Les opioïdes sont largement prescrits de par le monde, leurs effets secondaires sont maintenant mieux connus et leur prescription de mieux en mieux encadrée. Ils peuvent être responsables de déficit en androgènes, ces effets secondaires restent sous-estimés par les cliniciens, car les données montrent que 76 % des médecins généralistes et même 30 % des endocrinologues ne les connaissent pas. Une revue de la littérature récente a permis de faire le point sur cet effet secondaire.
La référence originale est « Kafel H, Braga-Basaria M, Basaria S. Opioid-induced androgen deficiency in men: Prevalence, pathophysiology, and efficacy of testosterone therapy.
Andrology. 2025 Feb 21 ».
Déficit en androgènes induit par les opioïdes chez l’homme : prévalence, pathophysiologie et efficacité de la thérapie à la testostérone.
Résumé
Contexte : les analgésiques opioïdes sont fréquemment prescrits pour le traitement de la douleur chronique et sont une cause fréquente de déficit androgénique chez l’homme. Malgré sa forte prévalence, cet effet indésirable de l’utilisation chronique d’opioïdes reste sous-estimé par les cliniciens. Par conséquent, le déficit androgénique reste sous-diagnostiqué et probablement sous-traité.
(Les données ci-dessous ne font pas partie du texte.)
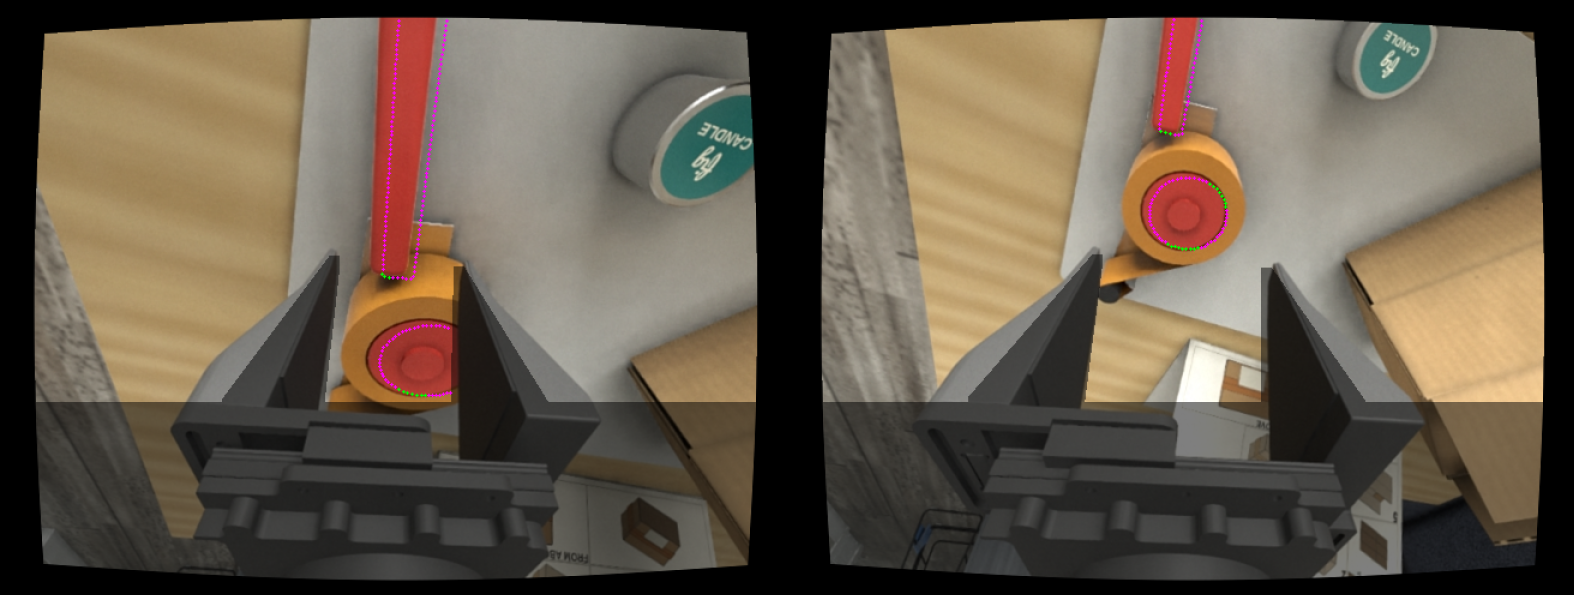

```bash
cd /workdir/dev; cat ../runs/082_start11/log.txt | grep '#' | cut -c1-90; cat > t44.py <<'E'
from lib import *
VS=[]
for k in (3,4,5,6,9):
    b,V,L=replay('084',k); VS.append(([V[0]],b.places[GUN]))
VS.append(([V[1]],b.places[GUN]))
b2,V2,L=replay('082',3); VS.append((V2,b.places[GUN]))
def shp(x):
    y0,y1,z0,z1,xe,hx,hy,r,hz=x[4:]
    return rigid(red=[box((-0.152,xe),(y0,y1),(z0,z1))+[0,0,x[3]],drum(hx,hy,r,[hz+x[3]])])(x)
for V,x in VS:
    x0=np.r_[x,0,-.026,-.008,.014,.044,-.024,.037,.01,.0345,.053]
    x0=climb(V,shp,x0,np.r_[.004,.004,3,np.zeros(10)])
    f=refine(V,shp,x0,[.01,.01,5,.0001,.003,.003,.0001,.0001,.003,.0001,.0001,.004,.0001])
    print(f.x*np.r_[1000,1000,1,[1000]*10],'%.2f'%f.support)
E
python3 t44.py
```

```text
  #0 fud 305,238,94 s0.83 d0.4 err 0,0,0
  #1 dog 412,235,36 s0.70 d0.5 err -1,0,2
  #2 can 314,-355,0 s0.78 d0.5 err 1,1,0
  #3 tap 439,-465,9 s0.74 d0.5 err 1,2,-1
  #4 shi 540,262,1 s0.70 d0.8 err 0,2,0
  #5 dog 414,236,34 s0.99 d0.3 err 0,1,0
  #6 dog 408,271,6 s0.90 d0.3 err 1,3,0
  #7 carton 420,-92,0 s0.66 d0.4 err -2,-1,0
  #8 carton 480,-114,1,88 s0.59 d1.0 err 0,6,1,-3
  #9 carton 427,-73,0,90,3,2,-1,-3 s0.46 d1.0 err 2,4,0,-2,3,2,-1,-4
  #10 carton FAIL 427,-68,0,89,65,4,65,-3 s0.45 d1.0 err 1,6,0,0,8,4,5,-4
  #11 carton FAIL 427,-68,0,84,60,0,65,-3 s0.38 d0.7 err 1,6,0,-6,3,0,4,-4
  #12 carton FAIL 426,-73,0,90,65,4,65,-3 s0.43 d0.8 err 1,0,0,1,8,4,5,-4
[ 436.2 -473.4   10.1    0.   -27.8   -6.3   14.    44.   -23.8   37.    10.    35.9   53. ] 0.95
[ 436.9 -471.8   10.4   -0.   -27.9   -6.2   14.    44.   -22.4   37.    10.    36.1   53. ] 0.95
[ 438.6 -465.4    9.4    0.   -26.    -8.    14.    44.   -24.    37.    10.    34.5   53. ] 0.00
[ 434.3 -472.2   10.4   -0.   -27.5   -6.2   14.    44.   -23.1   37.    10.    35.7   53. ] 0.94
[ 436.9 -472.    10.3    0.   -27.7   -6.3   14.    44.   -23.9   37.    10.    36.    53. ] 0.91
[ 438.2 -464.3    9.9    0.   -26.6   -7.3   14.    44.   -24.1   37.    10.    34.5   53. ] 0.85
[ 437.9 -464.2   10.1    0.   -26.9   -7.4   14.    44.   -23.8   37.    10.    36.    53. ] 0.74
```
Cette revue de la littérature est ciblée sur le déficit androgénique induit par les opioïdes et l’efficacité du traitement du traitement par la testostérone, en mettant l’accent sur ses effets antinociceptifs.
Méthodes : les articles originaux et de synthèse sur la carence androgénique masculine induite par les opioïdes, publiés entre 1950 et juin 2024, ont été recherchés dans PubMed en utilisant les termes clés « opioids “, ” hypogonadism “, ” low testosterone “ et ” testosterone therapy ».
Résultats : les opioïdes suppriment l’axe gonadique principalement en inhibant la synthèse et la sécrétion de la GnRH. La prévalence du déficit androgénique induit par les opioïdes chez les hommes varie entre 20 % et 80 % et est influencée par le type d’opioïde utilisé, la durée d’exposition, l’âge de la cohorte et par le seuil de testostéronémie choisi pour définir le déficit. Des données limitées issues d’essais cliniques suggèrent que le traitement par testostérone améliore la libido, la composition de la masse corporelle et certains domaines de la qualité de vie chez ces patients. Des données récentes suggèrent également que la testostérone aurait des propriétés anti-nociceptives, confirmant certaines données d’études précliniques et d’études de population
Conclusion : L’utilisation chronique d’opioïdes est une cause fréquente mais sous-estimée de déficit en androgènes chez les hommes. Il est nécessaire de sensibiliser les cliniciens à cet effet indésirable de la consommation d’opioïdes. Les essais cliniques en cours permettront de mieux comprendre l’efficacité de la thérapie à la testostérone, en ce qui concerne ses effets anti-nociceptifs.
Commentaires : Cette revue de littérature présente de limites : elle n’a étudié que les données issues des patients ayant eu des ordonnances d’opioïdes en ce qui concerne l’impact sur l’axe gonadique masculin. Les données concernant les hommes souffrant d’une dépendance aux opioïdes, ont été exclus, car les deux populations de patients sont très différentes. Cette revue de la littérature est uniquement consacrée à l’évaluation de l’effet des analgésiques opioïdes sur les niveaux sériques d’androgènes et à l’efficacité du traitement par la testostérone chez les hommes souffrant d’un déficit androgénique induit par les opioïdes. Les effets du déficit en androgènes induit par les opioïdes sur la qualité du sperme n’ont pas été analysés, car les données publiées sont rares et concernent principalement des hommes souffrant d’une dépendance aux opioïdes.